Я удивленно поднимаю брови.
— Никакой войны? А ты знаешь, что сейчас, когда мы с тобой разговариваем, Константин наращивает силы для похода против персов?
Я встаю с носилок. Мною движет гнев, который, как мне казалось, я научился подавлять.
— Хочешь знать, почему я не обратился в новую религию, когда это сделали все, от императора и до последнего посетителя бань?
Порфирий вежливо ждет моих дальнейших слов. От этого я злюсь еще больше.
— Лицемерие. Вы проповедуете мир, прощение. Вечную жизнь. А потом все заканчивается так, как случилось с Александром. Теперь он лежит в церкви на каменной плите, и глаза его склеены с помощью бальзама.
Порфирий смеется. Смеется долго. Кажется, будто он не может остановиться.
— Ты думаешь, что закончишь жизнь по-другому?
Приштина, Косово, наши дни
Эбби перешла железнодорожные пути, перерезавшие город в самой низкой его части, и зашагала в гору. В это раннее воскресное утро улицы были пусты: ни машин, ни играющих детей.
Над долиной повисли низкие облака, и воздух сделался молочно-белым. Ночь Эбби провела в отеле, в котором иностранцы останавливались нечасто. И каждый раз испуганно вздрагивала, когда приходил в движение расположенный рядом с ее номером лифт. Как только ей удалось убедить себя, что все нормальные люди уже встали, она выскользнула из отеля через заднюю дверь.

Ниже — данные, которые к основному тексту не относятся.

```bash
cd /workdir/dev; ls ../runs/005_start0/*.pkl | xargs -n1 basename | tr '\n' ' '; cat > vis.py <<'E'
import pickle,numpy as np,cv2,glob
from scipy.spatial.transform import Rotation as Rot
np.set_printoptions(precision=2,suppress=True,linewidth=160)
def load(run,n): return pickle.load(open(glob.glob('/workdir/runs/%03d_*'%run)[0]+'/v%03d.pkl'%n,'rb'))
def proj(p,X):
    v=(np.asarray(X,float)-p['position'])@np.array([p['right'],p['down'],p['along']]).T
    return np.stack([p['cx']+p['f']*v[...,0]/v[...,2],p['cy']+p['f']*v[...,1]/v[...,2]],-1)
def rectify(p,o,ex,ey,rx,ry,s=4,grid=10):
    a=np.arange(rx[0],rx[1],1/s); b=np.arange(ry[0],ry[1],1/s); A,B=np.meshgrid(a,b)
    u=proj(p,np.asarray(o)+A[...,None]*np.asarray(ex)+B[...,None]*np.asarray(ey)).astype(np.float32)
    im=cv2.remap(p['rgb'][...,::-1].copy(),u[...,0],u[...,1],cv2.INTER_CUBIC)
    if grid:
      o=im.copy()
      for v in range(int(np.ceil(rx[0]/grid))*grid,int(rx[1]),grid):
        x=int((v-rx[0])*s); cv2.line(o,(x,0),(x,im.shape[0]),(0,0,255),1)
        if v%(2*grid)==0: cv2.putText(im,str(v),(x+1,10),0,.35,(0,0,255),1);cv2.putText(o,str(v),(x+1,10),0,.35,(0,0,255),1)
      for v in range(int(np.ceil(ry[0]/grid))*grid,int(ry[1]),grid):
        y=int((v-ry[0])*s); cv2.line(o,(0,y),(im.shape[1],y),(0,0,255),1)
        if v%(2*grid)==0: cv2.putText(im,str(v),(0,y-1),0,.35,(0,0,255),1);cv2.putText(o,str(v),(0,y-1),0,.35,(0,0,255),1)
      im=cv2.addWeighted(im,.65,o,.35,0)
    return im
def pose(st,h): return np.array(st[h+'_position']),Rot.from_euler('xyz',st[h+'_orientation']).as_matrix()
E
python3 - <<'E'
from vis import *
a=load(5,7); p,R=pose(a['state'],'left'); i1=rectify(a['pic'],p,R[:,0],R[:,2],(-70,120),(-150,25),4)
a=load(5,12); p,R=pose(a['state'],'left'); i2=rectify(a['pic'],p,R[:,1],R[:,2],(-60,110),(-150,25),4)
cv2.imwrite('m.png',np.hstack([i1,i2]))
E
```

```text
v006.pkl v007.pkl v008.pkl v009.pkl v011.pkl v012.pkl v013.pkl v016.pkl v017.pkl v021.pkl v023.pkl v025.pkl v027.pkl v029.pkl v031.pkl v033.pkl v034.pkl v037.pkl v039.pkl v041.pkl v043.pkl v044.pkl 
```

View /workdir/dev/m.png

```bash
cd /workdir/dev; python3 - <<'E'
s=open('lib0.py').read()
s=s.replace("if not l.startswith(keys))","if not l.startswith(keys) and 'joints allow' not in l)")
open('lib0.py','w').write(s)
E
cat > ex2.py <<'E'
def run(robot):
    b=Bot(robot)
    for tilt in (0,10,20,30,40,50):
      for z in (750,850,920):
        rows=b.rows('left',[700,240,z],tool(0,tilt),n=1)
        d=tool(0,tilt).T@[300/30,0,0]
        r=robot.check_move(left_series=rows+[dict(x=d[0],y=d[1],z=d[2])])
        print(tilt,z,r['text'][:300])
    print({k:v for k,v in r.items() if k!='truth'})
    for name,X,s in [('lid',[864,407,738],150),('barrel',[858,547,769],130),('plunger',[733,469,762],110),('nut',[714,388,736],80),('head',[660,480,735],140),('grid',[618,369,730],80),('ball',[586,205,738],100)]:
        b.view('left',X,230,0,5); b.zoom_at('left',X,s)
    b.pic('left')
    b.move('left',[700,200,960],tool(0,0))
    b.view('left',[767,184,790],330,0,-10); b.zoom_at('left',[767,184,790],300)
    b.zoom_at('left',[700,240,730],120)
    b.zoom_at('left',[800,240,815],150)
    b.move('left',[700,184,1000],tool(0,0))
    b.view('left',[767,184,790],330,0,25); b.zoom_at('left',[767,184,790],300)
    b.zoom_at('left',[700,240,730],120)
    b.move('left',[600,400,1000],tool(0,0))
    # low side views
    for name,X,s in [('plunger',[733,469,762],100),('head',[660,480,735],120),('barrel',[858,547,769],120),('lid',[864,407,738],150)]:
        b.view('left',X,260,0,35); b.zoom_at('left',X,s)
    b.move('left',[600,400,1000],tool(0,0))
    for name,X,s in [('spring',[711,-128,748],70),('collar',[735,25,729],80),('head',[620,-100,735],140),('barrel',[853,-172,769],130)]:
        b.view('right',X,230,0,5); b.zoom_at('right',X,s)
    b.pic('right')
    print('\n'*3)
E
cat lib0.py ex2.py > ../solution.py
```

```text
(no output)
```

Левин. OMPF. Так было написано в записной книжке Майкла. Управление по поиску пропавших лиц и судмедэкспертизе. Так это учреждение называлось раньше, но год назад было преобразовано в Управление судебной медицины. Впрочем, Майкл не относился к числу тех, кто обращал внимание на подобные бюрократические перетасовки. Левин, догадалась Эбби, это Шай Левин, главный судмедэксперт. Они десятки раз встречались с ним за последние годы — при разных обстоятельствах, в разных уголках земного шара. Правда, Эбби сомневалась, что он ее помнит.
Вместе с Майклом она была на вечеринке в его доме, которая состоялась в июне. Левин жил на только что отремонтированной вилле — одной из тех, что прилепились к склону горы. Здесь, на противоположной стороне от главной части города, обитали иностранные проконсулы, смотревшие сверху вниз на город, которым управляли. Чем выше вы поднимались, тем красивее становились дома и тем более импозантными были посольства.
На самой вершине холма, скрытый горным хребтом от зорких глаз дипломатов, раскинулся главный орган власти Косова: Кэмп-Филм-сити, штаб-квартира миссии НАТО, главного хранителя мира в этой неспокойной провинции. В общем, иерархия говорила сама за себя.
Эбби прошла мимо стоявших у тротуара машин с дипломатическими номерами, поднялась по лестнице к вилле и позвонила в дверь. Хотелось надеяться, что это правильный адрес.